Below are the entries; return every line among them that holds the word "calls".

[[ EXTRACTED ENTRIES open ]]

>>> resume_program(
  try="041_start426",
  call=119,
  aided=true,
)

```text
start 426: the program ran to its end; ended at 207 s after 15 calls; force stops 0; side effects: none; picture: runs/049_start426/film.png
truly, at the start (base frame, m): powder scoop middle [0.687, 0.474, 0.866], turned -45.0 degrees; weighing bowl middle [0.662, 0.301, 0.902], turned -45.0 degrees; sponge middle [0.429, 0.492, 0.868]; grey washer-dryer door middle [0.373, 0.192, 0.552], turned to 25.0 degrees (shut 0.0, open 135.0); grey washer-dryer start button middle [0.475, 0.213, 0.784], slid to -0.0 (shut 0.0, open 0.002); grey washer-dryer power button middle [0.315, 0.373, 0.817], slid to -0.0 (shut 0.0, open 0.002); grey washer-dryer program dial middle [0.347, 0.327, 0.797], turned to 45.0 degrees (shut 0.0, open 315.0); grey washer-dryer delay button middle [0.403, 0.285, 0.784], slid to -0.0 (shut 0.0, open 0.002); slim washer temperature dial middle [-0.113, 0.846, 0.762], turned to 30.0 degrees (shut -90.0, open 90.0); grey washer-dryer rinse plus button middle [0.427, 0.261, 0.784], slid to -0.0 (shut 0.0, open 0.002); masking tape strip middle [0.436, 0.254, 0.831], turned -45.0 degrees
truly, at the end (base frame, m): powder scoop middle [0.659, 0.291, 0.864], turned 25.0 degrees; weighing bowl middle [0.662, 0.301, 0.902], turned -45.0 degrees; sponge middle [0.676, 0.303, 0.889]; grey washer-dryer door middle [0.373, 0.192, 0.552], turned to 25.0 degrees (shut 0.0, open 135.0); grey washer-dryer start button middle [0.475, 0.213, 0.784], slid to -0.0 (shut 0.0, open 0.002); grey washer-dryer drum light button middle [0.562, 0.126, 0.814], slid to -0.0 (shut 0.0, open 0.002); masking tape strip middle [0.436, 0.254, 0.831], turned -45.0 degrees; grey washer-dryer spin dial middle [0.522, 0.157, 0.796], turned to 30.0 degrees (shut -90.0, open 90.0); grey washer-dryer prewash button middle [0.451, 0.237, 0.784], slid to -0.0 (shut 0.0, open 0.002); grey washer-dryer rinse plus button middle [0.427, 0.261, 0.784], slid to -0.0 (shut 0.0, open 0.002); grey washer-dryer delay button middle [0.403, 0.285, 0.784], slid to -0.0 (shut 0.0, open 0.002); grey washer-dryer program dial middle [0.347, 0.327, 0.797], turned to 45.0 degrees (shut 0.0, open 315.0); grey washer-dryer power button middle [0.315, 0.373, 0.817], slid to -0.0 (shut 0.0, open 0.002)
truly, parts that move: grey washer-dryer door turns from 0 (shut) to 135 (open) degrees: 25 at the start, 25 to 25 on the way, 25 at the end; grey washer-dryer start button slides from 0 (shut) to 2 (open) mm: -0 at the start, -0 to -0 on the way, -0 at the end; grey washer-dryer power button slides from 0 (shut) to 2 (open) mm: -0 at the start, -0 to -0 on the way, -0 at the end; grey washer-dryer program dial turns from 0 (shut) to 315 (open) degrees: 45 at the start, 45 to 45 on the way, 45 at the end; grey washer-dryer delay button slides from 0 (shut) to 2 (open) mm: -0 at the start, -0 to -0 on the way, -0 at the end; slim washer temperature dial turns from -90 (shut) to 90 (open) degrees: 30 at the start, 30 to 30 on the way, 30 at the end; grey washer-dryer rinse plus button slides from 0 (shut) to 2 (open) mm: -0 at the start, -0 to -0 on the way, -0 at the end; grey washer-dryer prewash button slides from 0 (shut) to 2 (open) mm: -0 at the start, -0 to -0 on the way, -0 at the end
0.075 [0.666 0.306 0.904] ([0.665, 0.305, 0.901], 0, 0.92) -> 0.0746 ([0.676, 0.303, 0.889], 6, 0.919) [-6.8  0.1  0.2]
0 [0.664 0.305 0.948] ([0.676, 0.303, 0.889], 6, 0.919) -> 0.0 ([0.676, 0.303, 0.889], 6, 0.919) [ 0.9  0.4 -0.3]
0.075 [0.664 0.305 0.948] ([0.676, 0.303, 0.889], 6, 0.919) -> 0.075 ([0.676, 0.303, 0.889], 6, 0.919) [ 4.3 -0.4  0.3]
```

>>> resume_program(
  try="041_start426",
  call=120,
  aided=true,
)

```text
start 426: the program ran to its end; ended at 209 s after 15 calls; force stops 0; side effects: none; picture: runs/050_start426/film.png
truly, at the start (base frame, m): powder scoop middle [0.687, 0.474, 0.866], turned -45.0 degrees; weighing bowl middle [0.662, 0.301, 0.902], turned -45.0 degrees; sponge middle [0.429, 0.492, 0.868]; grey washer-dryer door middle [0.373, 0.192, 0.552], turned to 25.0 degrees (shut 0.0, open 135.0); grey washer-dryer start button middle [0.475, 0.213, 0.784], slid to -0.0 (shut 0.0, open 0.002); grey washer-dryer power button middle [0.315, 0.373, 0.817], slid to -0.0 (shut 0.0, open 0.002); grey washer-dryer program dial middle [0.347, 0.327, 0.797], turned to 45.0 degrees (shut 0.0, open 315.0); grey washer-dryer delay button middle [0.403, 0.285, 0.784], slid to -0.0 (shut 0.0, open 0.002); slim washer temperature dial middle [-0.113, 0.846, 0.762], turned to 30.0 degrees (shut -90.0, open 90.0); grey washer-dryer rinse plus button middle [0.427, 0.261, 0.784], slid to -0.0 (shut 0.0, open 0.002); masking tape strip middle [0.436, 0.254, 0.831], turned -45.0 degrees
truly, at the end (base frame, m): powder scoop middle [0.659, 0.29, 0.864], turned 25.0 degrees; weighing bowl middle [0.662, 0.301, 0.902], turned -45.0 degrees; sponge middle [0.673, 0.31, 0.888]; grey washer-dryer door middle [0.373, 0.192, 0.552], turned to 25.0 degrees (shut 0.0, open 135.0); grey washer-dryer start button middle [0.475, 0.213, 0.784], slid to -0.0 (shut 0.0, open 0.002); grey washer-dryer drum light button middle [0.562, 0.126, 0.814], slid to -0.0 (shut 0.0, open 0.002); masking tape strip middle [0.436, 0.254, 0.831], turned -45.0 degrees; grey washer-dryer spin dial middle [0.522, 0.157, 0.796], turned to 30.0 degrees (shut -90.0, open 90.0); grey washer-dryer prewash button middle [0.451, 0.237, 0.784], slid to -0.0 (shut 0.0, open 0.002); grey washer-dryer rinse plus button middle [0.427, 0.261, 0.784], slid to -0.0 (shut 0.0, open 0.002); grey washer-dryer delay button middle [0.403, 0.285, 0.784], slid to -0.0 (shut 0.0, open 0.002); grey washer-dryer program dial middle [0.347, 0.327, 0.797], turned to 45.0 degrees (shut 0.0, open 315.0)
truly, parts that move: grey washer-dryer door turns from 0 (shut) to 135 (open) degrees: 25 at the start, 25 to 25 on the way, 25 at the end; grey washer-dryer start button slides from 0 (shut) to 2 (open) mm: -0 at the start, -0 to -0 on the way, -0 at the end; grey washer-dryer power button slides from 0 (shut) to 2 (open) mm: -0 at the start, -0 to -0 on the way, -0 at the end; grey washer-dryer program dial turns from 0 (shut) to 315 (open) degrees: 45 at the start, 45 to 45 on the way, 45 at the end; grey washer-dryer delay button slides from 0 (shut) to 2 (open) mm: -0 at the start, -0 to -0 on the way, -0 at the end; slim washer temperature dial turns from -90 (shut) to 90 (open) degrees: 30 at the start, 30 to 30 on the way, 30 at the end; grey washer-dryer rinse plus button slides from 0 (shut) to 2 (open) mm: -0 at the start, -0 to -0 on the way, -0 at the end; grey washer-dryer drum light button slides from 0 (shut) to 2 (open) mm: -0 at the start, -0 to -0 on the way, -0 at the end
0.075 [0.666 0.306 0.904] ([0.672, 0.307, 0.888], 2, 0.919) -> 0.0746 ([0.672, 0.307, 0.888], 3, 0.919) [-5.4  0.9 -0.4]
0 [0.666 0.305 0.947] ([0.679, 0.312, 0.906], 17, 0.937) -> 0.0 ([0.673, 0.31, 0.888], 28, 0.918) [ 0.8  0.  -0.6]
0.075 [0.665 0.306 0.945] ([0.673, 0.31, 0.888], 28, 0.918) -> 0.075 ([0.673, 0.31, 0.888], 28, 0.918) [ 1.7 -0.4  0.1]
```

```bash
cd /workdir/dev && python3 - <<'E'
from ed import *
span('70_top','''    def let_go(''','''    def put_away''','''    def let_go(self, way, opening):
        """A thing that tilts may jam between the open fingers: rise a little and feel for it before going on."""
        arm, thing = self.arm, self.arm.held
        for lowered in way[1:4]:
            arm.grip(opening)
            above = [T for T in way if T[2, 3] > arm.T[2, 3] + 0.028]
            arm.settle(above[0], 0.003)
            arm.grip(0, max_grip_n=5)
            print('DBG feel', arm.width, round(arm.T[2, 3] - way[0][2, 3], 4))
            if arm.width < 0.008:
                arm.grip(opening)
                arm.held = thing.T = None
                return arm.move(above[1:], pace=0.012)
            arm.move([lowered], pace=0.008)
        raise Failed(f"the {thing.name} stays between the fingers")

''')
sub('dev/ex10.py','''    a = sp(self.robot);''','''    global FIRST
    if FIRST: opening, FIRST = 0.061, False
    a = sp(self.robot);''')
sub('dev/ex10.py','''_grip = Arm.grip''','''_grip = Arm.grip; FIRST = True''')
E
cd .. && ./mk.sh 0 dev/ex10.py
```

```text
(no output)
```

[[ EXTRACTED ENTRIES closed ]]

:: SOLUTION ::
start 426: the program ran to its end; ended at 207 s after 15 calls; force stops 0; side effects: none; picture: runs/049_start426/film.png
start 426: the program ran to its end; ended at 209 s after 15 calls; force stops 0; side effects: none; picture: runs/050_start426/film.png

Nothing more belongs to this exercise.